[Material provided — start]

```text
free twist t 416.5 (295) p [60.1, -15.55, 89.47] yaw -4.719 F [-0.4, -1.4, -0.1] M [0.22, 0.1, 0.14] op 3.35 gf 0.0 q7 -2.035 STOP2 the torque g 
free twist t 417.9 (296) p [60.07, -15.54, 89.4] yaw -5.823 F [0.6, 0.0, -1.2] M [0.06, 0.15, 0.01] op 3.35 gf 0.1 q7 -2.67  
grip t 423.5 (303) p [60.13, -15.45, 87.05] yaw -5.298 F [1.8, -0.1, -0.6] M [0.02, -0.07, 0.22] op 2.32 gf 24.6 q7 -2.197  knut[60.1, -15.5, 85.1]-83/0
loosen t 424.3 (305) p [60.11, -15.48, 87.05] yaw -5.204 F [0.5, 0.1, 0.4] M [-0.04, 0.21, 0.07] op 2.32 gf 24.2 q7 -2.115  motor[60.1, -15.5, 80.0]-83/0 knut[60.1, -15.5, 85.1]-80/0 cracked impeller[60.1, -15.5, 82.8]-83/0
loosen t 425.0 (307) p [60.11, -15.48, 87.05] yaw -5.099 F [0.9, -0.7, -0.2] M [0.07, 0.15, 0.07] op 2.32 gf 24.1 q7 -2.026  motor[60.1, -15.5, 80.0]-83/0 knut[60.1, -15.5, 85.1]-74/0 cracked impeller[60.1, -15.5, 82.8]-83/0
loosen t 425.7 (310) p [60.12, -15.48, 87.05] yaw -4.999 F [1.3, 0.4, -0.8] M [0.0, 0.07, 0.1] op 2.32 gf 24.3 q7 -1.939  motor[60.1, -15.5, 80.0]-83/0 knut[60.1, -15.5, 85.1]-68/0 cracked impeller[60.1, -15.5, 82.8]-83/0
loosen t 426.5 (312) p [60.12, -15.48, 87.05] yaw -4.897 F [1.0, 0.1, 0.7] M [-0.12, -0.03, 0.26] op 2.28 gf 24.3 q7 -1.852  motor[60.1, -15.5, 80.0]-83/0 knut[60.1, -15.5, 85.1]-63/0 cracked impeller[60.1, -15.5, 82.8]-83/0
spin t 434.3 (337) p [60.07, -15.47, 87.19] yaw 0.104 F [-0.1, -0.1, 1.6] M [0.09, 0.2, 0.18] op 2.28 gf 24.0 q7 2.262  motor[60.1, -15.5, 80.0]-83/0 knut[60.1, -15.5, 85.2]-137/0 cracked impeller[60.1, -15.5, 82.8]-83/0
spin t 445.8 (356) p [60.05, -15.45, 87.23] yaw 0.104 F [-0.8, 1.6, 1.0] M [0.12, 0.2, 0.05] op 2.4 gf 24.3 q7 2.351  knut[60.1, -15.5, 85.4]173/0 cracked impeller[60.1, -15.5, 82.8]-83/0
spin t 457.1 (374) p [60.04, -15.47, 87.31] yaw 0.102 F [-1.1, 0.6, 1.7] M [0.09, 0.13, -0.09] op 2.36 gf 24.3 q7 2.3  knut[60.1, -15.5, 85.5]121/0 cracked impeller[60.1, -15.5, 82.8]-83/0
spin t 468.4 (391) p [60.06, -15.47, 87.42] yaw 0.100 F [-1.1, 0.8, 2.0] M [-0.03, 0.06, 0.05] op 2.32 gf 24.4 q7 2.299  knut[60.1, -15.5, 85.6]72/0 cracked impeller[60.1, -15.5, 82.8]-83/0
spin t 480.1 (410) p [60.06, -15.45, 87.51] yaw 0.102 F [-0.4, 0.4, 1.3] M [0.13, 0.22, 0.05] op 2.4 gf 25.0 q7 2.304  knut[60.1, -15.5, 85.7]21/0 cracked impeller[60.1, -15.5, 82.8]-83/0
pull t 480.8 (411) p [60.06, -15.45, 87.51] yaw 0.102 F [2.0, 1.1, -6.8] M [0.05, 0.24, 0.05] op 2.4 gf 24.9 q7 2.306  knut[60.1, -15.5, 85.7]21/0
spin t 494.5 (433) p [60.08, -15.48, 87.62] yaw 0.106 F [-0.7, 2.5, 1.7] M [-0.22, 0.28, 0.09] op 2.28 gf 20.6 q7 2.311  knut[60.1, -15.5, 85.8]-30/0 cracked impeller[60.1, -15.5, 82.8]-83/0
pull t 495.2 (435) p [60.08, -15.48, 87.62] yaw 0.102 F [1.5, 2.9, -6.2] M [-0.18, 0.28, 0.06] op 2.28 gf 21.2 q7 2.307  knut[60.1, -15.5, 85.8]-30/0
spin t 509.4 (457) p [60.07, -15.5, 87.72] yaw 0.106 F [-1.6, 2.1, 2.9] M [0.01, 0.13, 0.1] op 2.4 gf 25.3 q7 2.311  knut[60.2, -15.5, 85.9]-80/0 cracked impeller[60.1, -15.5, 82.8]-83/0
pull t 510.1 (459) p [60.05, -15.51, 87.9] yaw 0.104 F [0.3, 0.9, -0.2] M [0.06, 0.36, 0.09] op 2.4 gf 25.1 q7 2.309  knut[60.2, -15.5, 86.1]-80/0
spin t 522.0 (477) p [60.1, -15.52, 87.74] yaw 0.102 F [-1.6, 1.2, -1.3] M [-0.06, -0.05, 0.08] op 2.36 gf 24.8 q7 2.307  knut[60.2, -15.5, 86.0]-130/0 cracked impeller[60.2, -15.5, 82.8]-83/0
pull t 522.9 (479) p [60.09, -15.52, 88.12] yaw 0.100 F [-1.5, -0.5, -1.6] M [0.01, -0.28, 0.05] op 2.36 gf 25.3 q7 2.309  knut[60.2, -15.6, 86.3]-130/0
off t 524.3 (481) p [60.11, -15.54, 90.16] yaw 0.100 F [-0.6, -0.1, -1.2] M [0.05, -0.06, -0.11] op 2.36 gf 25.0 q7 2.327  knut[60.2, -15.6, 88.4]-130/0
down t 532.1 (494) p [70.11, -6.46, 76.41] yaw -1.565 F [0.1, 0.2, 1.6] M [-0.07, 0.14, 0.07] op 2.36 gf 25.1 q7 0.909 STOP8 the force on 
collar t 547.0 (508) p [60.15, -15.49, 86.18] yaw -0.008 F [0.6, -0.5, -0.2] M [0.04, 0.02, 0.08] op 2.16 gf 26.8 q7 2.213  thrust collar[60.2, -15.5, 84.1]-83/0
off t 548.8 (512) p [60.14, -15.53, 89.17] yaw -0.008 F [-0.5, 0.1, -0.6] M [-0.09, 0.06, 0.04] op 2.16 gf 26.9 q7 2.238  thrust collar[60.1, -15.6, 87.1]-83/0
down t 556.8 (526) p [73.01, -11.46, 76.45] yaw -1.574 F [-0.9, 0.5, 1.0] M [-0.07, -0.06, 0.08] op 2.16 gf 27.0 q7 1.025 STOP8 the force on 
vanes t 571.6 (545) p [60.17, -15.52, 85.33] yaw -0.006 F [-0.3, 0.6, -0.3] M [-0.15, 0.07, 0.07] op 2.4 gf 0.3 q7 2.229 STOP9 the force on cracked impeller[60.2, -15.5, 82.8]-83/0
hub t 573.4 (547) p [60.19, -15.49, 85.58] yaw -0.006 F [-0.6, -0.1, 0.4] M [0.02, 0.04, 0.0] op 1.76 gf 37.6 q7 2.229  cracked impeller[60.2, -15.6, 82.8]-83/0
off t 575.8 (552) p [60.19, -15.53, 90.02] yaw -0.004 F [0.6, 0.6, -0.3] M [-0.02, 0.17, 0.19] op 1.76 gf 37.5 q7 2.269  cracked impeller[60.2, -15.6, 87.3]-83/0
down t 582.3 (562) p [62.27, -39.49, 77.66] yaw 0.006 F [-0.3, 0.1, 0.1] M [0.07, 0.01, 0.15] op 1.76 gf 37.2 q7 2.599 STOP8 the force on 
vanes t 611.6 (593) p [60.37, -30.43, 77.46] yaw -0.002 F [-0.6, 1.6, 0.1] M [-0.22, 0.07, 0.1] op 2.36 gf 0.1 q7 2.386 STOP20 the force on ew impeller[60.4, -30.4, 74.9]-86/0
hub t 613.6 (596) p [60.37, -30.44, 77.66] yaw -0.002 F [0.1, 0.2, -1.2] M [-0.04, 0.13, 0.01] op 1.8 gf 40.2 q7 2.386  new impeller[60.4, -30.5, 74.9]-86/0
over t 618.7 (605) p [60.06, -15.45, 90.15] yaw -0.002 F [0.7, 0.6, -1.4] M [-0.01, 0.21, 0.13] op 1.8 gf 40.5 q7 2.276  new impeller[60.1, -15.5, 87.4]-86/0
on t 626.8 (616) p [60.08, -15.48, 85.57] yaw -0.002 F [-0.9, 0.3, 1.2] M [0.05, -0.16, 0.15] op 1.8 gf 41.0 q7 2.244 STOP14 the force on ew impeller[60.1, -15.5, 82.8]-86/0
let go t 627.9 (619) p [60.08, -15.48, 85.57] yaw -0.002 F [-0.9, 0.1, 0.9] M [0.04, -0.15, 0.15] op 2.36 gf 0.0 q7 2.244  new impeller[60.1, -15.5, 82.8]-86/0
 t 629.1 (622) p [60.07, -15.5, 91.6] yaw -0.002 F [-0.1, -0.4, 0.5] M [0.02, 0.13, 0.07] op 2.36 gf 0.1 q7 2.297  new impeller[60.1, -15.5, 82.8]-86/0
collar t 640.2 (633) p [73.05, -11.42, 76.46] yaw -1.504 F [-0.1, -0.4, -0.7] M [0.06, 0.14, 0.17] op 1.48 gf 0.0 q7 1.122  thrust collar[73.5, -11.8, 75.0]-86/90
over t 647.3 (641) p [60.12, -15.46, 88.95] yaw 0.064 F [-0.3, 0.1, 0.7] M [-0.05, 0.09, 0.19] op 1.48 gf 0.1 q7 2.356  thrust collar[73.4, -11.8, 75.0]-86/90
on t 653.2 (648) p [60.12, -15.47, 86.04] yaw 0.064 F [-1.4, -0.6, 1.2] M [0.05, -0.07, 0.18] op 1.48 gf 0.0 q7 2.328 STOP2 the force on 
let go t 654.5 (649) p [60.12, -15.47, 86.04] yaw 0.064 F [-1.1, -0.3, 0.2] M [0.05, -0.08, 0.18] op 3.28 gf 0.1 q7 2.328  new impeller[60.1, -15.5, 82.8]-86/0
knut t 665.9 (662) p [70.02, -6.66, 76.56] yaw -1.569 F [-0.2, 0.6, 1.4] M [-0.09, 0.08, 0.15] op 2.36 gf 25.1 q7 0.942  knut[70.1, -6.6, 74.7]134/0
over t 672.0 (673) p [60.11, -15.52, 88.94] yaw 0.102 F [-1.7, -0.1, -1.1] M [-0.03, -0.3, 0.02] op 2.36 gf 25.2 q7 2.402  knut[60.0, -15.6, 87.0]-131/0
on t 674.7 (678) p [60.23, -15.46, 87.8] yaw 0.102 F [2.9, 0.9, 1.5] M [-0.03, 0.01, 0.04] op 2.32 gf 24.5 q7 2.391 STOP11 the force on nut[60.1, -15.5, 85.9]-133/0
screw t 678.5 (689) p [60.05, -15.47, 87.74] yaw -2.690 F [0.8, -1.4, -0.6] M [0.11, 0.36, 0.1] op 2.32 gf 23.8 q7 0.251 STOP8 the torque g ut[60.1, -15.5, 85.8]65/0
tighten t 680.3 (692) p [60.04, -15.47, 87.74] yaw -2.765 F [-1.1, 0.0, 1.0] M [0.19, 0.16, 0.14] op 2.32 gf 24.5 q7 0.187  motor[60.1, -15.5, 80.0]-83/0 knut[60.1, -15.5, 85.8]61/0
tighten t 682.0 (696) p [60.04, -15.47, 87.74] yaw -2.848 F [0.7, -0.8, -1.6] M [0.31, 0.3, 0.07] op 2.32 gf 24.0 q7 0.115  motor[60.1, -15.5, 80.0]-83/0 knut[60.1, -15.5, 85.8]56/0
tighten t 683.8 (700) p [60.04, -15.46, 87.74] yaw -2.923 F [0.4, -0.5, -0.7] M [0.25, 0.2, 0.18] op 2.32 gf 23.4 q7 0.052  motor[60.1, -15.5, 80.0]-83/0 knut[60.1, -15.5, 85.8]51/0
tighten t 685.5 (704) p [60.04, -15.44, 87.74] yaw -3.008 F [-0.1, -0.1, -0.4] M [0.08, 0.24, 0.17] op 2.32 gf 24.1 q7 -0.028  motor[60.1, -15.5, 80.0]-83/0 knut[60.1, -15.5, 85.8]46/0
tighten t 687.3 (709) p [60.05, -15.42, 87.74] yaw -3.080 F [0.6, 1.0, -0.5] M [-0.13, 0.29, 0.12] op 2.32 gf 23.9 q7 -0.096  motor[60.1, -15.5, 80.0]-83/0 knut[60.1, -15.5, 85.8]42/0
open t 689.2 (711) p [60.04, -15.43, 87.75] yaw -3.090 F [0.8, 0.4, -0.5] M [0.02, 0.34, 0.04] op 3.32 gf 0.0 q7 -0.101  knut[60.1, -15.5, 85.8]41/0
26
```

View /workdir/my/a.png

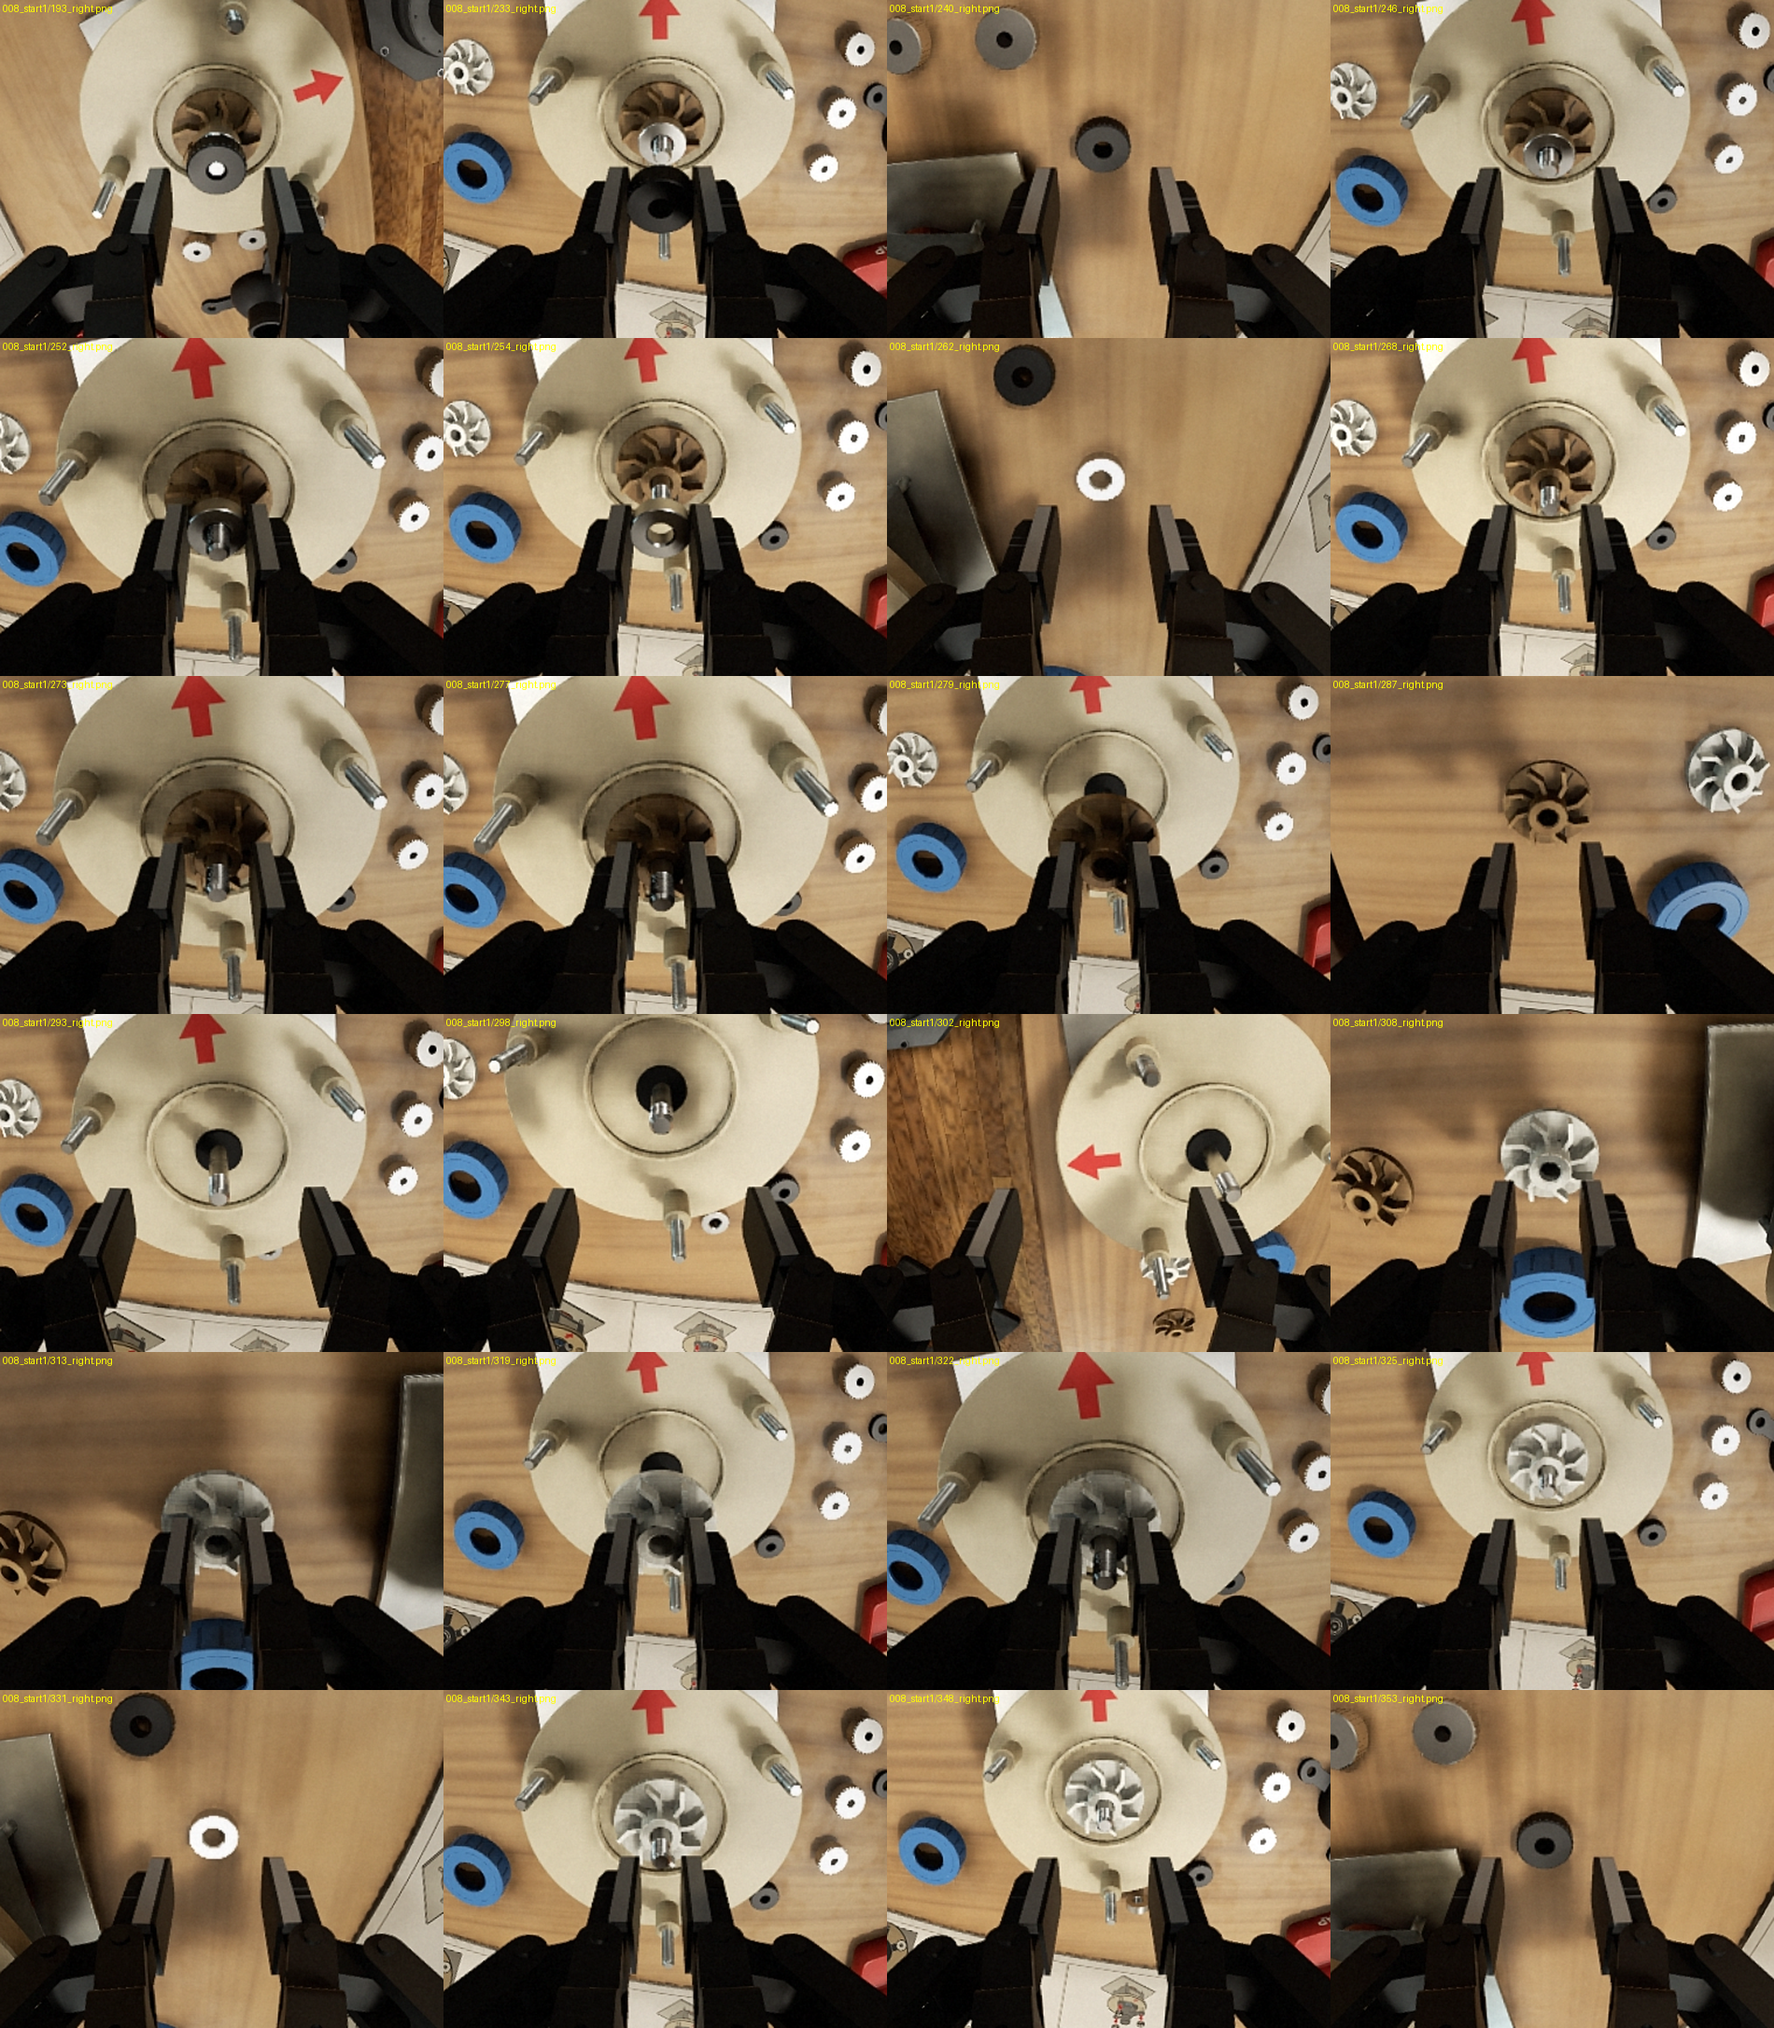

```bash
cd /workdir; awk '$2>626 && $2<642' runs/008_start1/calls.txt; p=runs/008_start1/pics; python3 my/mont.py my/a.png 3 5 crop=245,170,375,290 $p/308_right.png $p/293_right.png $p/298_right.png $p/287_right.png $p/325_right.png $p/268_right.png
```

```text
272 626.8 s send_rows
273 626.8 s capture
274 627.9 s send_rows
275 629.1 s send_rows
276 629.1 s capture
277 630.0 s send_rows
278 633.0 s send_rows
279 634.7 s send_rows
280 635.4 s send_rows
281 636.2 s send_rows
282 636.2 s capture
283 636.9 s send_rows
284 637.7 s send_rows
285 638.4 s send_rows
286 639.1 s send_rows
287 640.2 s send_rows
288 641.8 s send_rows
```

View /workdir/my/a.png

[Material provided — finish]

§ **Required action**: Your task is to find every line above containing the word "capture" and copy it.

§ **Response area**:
273 626.8 s capture
276 629.1 s capture
282 636.2 s capture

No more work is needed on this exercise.